NANA doesn't break out profit-and-loss specifics for GIS, but the company appears to have performed poorly since the purchase. In 2012 NANA reported it was trying to change what caused GIS to "perform at substantially lower levels than had been expected," and was revamping the company's core business systems to boost profits.

Then Hurricane Isaac hit in August 2012, forcing workers to be pulled from offshore platforms in the Gulf of Mexico, where GIS gets much of its business from contract construction and maintenance work. Revenues declined, but NANA hoped they'd be recouped later with work repairing hurricane damage.

Instead, things got worse for NANA's new subsidiary. Contract crews that GIS provided were working on the Black Elk Platform in the Gulf in late November 2012, when an explosion and fire on the platform killed three company workers and embroiled GIS in a dispute with the platform owner.

Further, the hoped-for boost in hurricane repair work never materialized. NANA called the Black Elk explosion "a very unfortunate incident for GIS."

Federal regulators with the Bureau of Safety and Environmental Enforcement said GIS employees were partially to blame for failing to follow safety rules, and various lawsuits have resulted. That includes GIS suing some of the other parties involved in the rig incident.

And a federal investigation appears to be going on as well. In October, a federal prosecutor in New Orleans subpoenaed Black Elk documents from GIS. The company said in its most recent annual report that it cannot determine the eventual financial impact of the various cases, but some may be covered by existing insurance policies.

While NANA did not break out GIS in its financial reports and would not take questions, the 2013 annual report did say NANA was writing down $33 million of the company's value because it is not likely to produce the kind of revenues in the future that were expected when it was purchased.

Several NANA companies are working on Alaska's North Slope, including at Exxon Mobil's Point Thomson field. GIS is expanding in Alaska, hoping to "take advantage of synergies with its existing business platforms."

Hotel division: $29 million loss

Other NANA businesses have encountered difficulties, too.

A NANA subsidiary that owns or manages several hotel properties built the Nullagvik Hotel in Kotzebue in 2011, but the business with 71 rooms and seven suites is not performing as well as expected. Consequently, NANA's six-hotel hospitality division reported a $29 million loss in 2013, following a $1.6 million profit the previous year, largely due to another write-down.
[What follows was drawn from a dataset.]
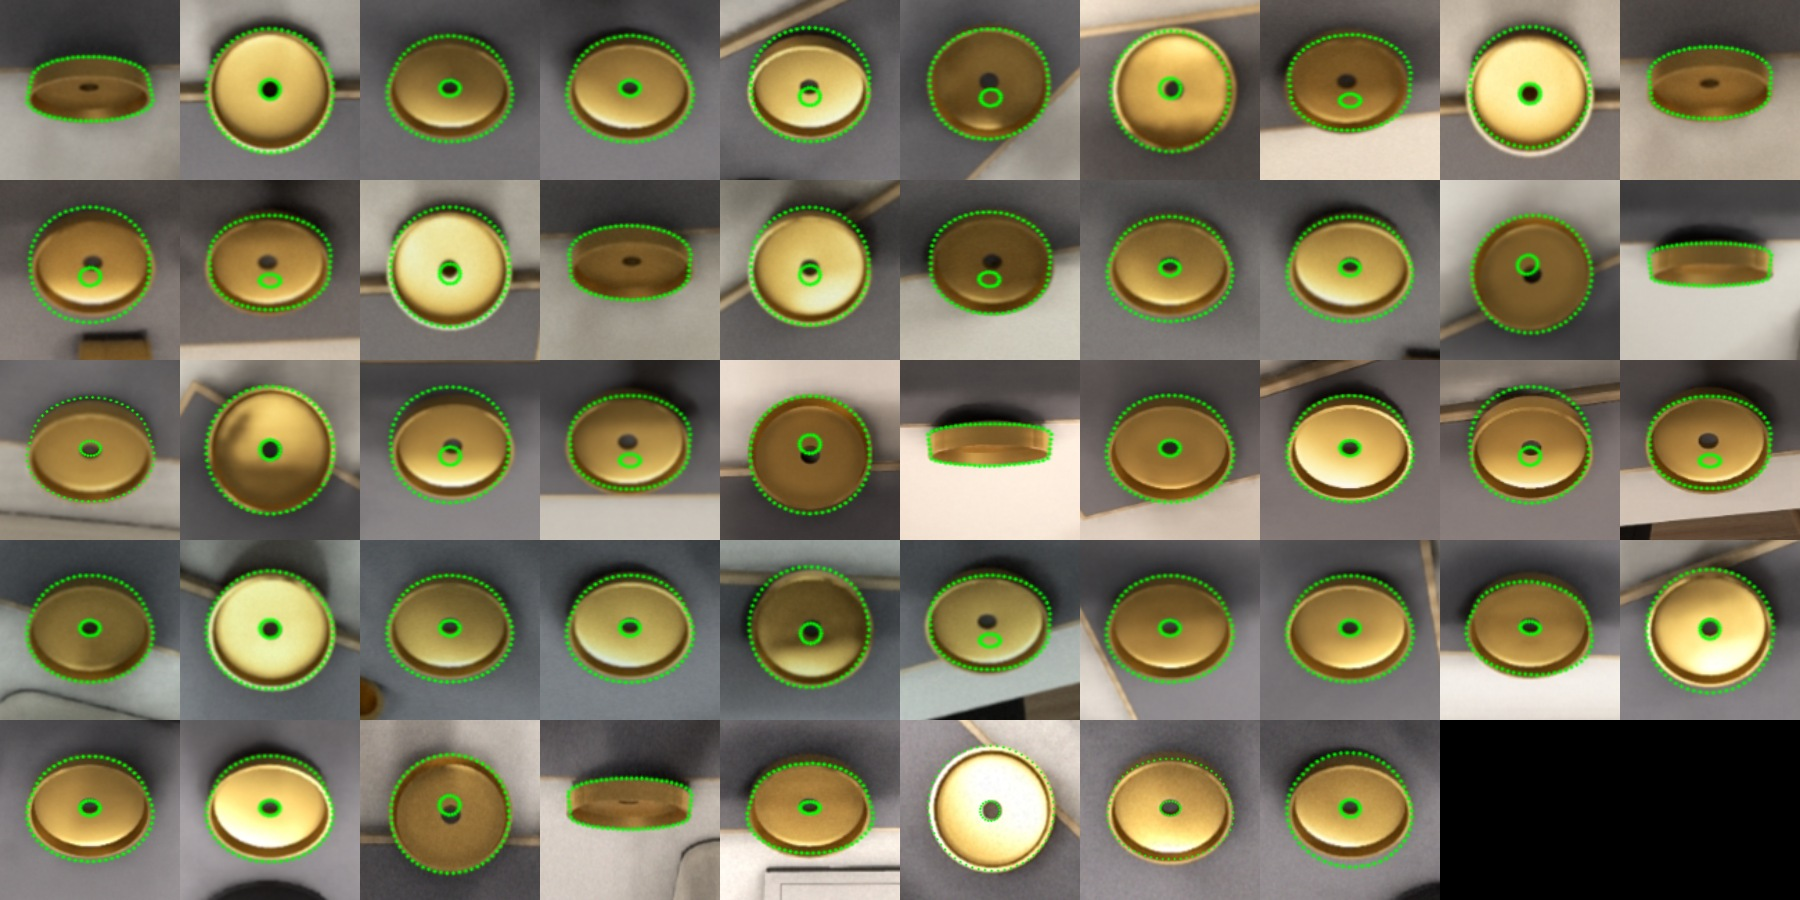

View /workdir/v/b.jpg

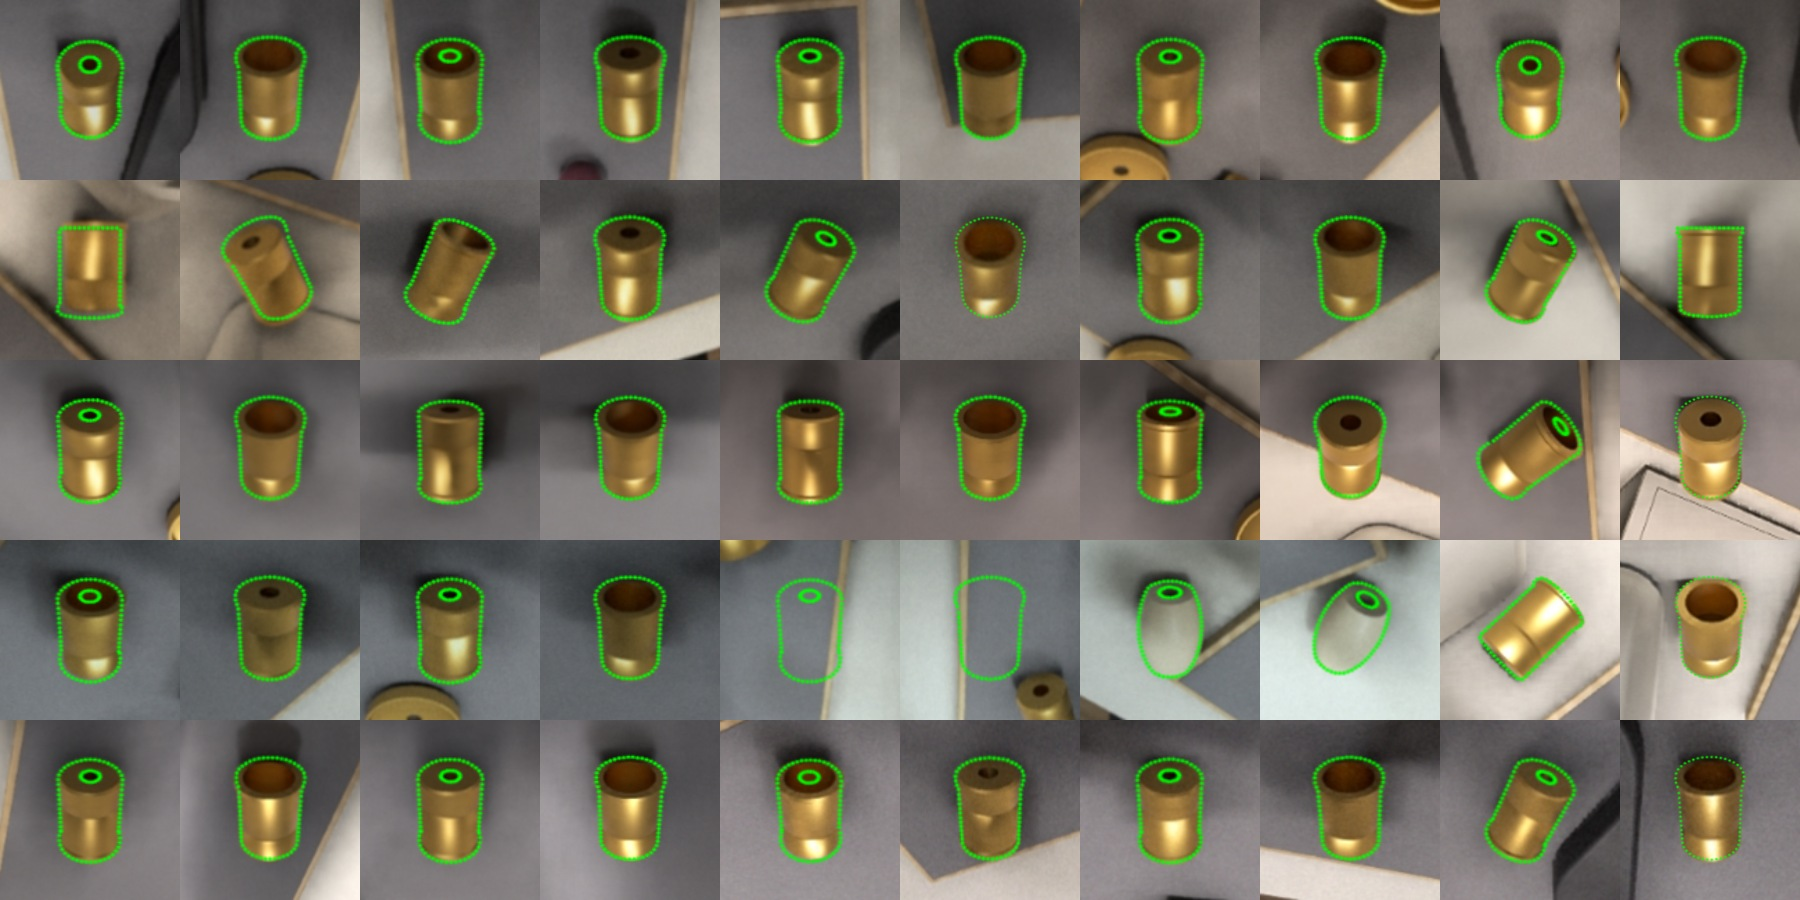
But NANA says the new Kotzebue hotel was needed to provide critical infrastructure for the regional hub. "Financial return was not the company's primary driver in building the new Nullagvik hotel," it said.

Those factors and others combined for the $75 million operating loss, but the effective loss may be larger. The company reported that its shareholders' equity, essentially what the company is worth, declined from $370 million in 2012 to $240 million in 2013, or 35 percent.

Earlier this year, the ratings agency Standard & Poor's lowered NANA's rating from B+ to B. NANA has substantial debt, and the downgrade could raise the company's borrowing costs. Recent financial filings show NANA is already paying relatively high rates of up to 9.5 percent to borrow.